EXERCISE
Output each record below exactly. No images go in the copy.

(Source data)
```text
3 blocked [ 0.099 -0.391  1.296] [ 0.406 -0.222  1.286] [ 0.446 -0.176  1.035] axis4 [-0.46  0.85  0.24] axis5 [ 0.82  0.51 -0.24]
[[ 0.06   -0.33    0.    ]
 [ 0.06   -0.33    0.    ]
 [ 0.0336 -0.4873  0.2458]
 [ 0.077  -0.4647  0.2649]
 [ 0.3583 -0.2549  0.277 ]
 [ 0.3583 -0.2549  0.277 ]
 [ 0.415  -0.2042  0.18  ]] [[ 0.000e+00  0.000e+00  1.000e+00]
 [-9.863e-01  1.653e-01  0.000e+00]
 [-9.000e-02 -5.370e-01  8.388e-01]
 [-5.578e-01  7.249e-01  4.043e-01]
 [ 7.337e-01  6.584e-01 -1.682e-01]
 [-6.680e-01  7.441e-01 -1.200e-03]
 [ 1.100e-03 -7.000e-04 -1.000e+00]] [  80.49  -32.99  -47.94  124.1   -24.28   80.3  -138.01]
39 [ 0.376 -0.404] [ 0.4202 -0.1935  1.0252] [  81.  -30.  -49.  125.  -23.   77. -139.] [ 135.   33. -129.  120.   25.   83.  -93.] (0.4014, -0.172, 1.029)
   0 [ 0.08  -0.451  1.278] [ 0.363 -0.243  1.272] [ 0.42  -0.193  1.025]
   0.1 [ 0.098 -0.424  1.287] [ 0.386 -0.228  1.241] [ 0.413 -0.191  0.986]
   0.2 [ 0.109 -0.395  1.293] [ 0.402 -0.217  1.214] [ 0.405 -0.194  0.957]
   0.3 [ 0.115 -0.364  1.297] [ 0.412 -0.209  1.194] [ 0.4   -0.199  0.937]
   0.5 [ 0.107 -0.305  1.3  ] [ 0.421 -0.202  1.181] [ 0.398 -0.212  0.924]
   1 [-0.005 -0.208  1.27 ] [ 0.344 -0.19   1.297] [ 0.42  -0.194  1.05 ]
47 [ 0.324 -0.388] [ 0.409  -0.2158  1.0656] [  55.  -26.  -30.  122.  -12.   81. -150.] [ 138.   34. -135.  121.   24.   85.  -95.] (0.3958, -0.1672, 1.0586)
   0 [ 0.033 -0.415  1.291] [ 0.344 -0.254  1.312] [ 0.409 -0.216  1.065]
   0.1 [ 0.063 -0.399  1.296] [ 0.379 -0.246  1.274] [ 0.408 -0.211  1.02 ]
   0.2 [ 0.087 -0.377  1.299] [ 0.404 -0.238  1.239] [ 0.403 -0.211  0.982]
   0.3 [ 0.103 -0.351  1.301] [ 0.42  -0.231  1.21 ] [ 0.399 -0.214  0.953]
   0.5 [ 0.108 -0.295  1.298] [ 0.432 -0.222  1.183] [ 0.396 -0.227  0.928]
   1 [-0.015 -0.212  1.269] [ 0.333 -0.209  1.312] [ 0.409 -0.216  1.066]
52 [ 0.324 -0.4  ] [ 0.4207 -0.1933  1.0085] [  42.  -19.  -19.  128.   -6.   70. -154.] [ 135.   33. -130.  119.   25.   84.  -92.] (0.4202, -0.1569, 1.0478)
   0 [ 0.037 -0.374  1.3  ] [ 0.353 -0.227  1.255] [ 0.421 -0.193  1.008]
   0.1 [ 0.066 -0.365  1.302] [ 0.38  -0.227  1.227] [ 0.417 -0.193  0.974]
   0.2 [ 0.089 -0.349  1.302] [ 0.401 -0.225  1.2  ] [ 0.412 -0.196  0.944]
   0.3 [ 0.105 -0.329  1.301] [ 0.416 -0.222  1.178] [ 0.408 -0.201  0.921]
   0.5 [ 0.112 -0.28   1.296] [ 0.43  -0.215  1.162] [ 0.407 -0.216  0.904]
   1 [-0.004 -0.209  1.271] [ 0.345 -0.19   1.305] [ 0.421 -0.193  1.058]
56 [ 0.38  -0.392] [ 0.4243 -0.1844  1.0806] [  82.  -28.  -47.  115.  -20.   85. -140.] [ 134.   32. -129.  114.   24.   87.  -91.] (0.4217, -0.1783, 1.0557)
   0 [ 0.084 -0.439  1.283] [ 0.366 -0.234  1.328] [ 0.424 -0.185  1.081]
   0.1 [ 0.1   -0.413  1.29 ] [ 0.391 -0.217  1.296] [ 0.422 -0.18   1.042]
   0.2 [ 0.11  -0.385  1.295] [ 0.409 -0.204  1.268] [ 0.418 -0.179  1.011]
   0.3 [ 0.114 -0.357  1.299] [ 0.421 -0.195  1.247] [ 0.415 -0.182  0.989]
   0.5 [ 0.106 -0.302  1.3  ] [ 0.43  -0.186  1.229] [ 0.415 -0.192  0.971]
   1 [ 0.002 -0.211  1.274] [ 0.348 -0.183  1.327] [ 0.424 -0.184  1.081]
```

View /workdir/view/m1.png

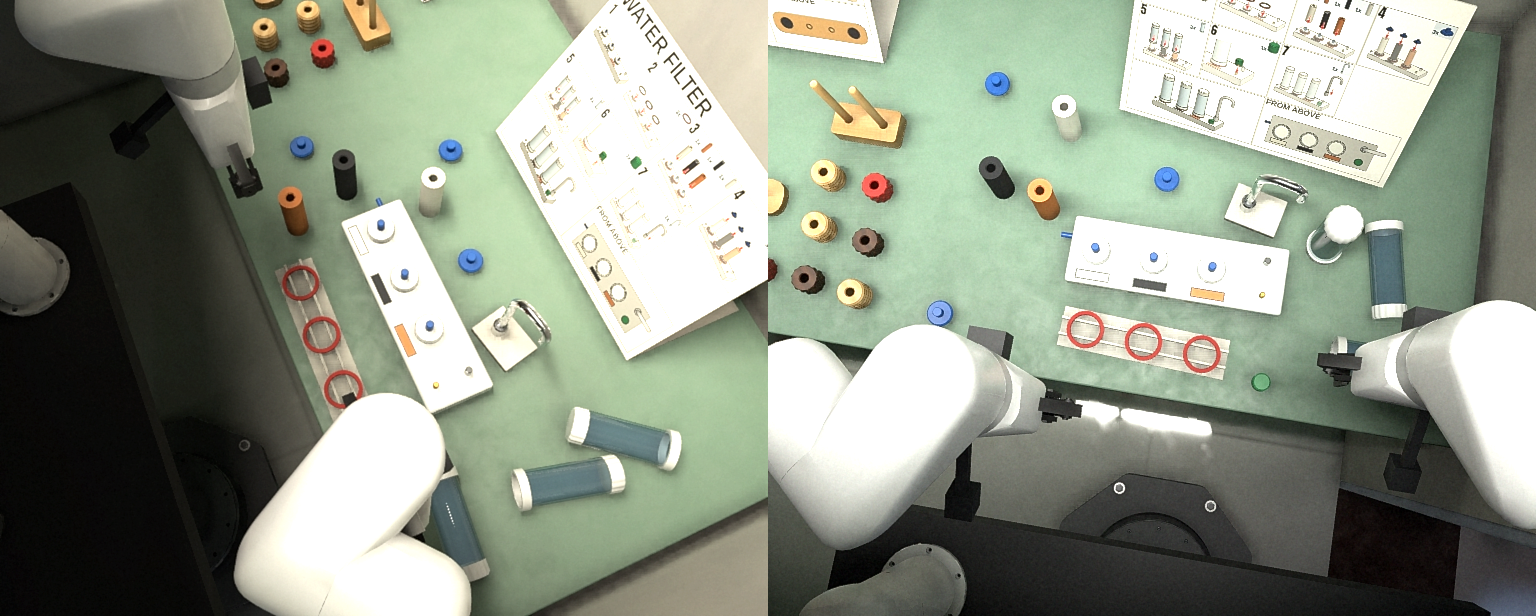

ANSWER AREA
```text
3 blocked [ 0.099 -0.391  1.296] [ 0.406 -0.222  1.286] [ 0.446 -0.176  1.035] axis4 [-0.46  0.85  0.24] axis5 [ 0.82  0.51 -0.24]
[[ 0.06   -0.33    0.    ]
 [ 0.06   -0.33    0.    ]
 [ 0.0336 -0.4873  0.2458]
 [ 0.077  -0.4647  0.2649]
 [ 0.3583 -0.2549  0.277 ]
 [ 0.3583 -0.2549  0.277 ]
 [ 0.415  -0.2042  0.18  ]] [[ 0.000e+00  0.000e+00  1.000e+00]
 [-9.863e-01  1.653e-01  0.000e+00]
 [-9.000e-02 -5.370e-01  8.388e-01]
 [-5.578e-01  7.249e-01  4.043e-01]
 [ 7.337e-01  6.584e-01 -1.682e-01]
 [-6.680e-01  7.441e-01 -1.200e-03]
 [ 1.100e-03 -7.000e-04 -1.000e+00]] [  80.49  -32.99  -47.94  124.1   -24.28   80.3  -138.01]
39 [ 0.376 -0.404] [ 0.4202 -0.1935  1.0252] [  81.  -30.  -49.  125.  -23.   77. -139.] [ 135.   33. -129.  120.   25.   83.  -93.] (0.4014, -0.172, 1.029)
   0 [ 0.08  -0.451  1.278] [ 0.363 -0.243  1.272] [ 0.42  -0.193  1.025]
   0.1 [ 0.098 -0.424  1.287] [ 0.386 -0.228  1.241] [ 0.413 -0.191  0.986]
   0.2 [ 0.109 -0.395  1.293] [ 0.402 -0.217  1.214] [ 0.405 -0.194  0.957]
   0.3 [ 0.115 -0.364  1.297] [ 0.412 -0.209  1.194] [ 0.4   -0.199  0.937]
   0.5 [ 0.107 -0.305  1.3  ] [ 0.421 -0.202  1.181] [ 0.398 -0.212  0.924]
   1 [-0.005 -0.208  1.27 ] [ 0.344 -0.19   1.297] [ 0.42  -0.194  1.05 ]
47 [ 0.324 -0.388] [ 0.409  -0.2158  1.0656] [  55.  -26.  -30.  122.  -12.   81. -150.] [ 138.   34. -135.  121.   24.   85.  -95.] (0.3958, -0.1672, 1.0586)
   0 [ 0.033 -0.415  1.291] [ 0.344 -0.254  1.312] [ 0.409 -0.216  1.065]
   0.1 [ 0.063 -0.399  1.296] [ 0.379 -0.246  1.274] [ 0.408 -0.211  1.02 ]
   0.2 [ 0.087 -0.377  1.299] [ 0.404 -0.238  1.239] [ 0.403 -0.211  0.982]
   0.3 [ 0.103 -0.351  1.301] [ 0.42  -0.231  1.21 ] [ 0.399 -0.214  0.953]
   0.5 [ 0.108 -0.295  1.298] [ 0.432 -0.222  1.183] [ 0.396 -0.227  0.928]
   1 [-0.015 -0.212  1.269] [ 0.333 -0.209  1.312] [ 0.409 -0.216  1.066]
52 [ 0.324 -0.4  ] [ 0.4207 -0.1933  1.0085] [  42.  -19.  -19.  128.   -6.   70. -154.] [ 135.   33. -130.  119.   25.   84.  -92.] (0.4202, -0.1569, 1.0478)
   0 [ 0.037 -0.374  1.3  ] [ 0.353 -0.227  1.255] [ 0.421 -0.193  1.008]
   0.1 [ 0.066 -0.365  1.302] [ 0.38  -0.227  1.227] [ 0.417 -0.193  0.974]
   0.2 [ 0.089 -0.349  1.302] [ 0.401 -0.225  1.2  ] [ 0.412 -0.196  0.944]
   0.3 [ 0.105 -0.329  1.301] [ 0.416 -0.222  1.178] [ 0.408 -0.201  0.921]
   0.5 [ 0.112 -0.28   1.296] [ 0.43  -0.215  1.162] [ 0.407 -0.216  0.904]
   1 [-0.004 -0.209  1.271] [ 0.345 -0.19   1.305] [ 0.421 -0.193  1.058]
56 [ 0.38  -0.392] [ 0.4243 -0.1844  1.0806] [  82.  -28.  -47.  115.  -20.   85. -140.] [ 134.   32. -129.  114.   24.   87.  -91.] (0.4217, -0.1783, 1.0557)
   0 [ 0.084 -0.439  1.283] [ 0.366 -0.234  1.328] [ 0.424 -0.185  1.081]
   0.1 [ 0.1   -0.413  1.29 ] [ 0.391 -0.217  1.296] [ 0.422 -0.18   1.042]
   0.2 [ 0.11  -0.385  1.295] [ 0.409 -0.204  1.268] [ 0.418 -0.179  1.011]
   0.3 [ 0.114 -0.357  1.299] [ 0.421 -0.195  1.247] [ 0.415 -0.182  0.989]
   0.5 [ 0.106 -0.302  1.3  ] [ 0.43  -0.186  1.229] [ 0.415 -0.192  0.971]
   1 [ 0.002 -0.211  1.274] [ 0.348 -0.183  1.327] [ 0.424 -0.184  1.081]
```

View /workdir/view/m1.png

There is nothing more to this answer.